Why is it that things in life can be going along just fine, and suddenly, one thing goes wrong, like too much month at the end of your money, or the loss of a job and not being albe to pay the bills. I’ve experienced both quite recently.

The very first thought to run the gambit of my mind is how unfair life has been to me, (I have a masters degree in the college of hard knocks, and working on my Ph.D. in strugglenomics). I question why God allows me to continue to squeak out a living throughout life—I’ve been a single mother to three boys since October 1989 and life hasn’t been very easy raising three boys alone. I question why God wouldn’t help me rise above the poverty line. I question why everyone I know seems to be doing well and I continue to struggle just to make ends meet.

Why me?

That’s another question that worms its way into my thoughts. Why is it always me?

When I’m in the middle of a particular hardship, it’s hard to see past the turmoil to the other side. I can’t see the strength and character this particular trial will produce because I’m wrapped up in the here and now. I’m focused on the problem I am facing and not on what that problem will accomplish in the spiritual realm.

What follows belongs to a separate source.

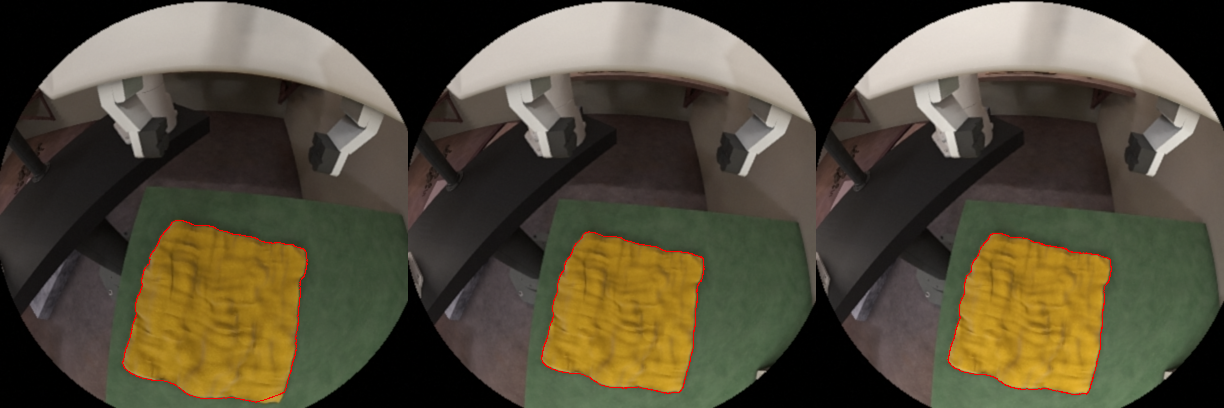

Let’s face it, no one likes to face difficulties. Wouldn’t we rather have life happen to us with ease, with little discomfort and have every day filled with happiness? Of course we would, but life isn’t like that, is it?

No. It sure isn’t.

Life is full of struggles that won’t seem very fair, and it will continue to be so. God allows hardships in our lives to strengthen our walk with him. To break our dependence on things, and turn our dependence onto him and him alone. Trails are never to punish us, but to prove us—to provide evidence of our faith in God.

If you or someone you know is facing a tough situation right now, hold on! And remember, God is still in control. He is faithful and will not leave you on your own. He delights in watching your faith and character develop.

He is with you.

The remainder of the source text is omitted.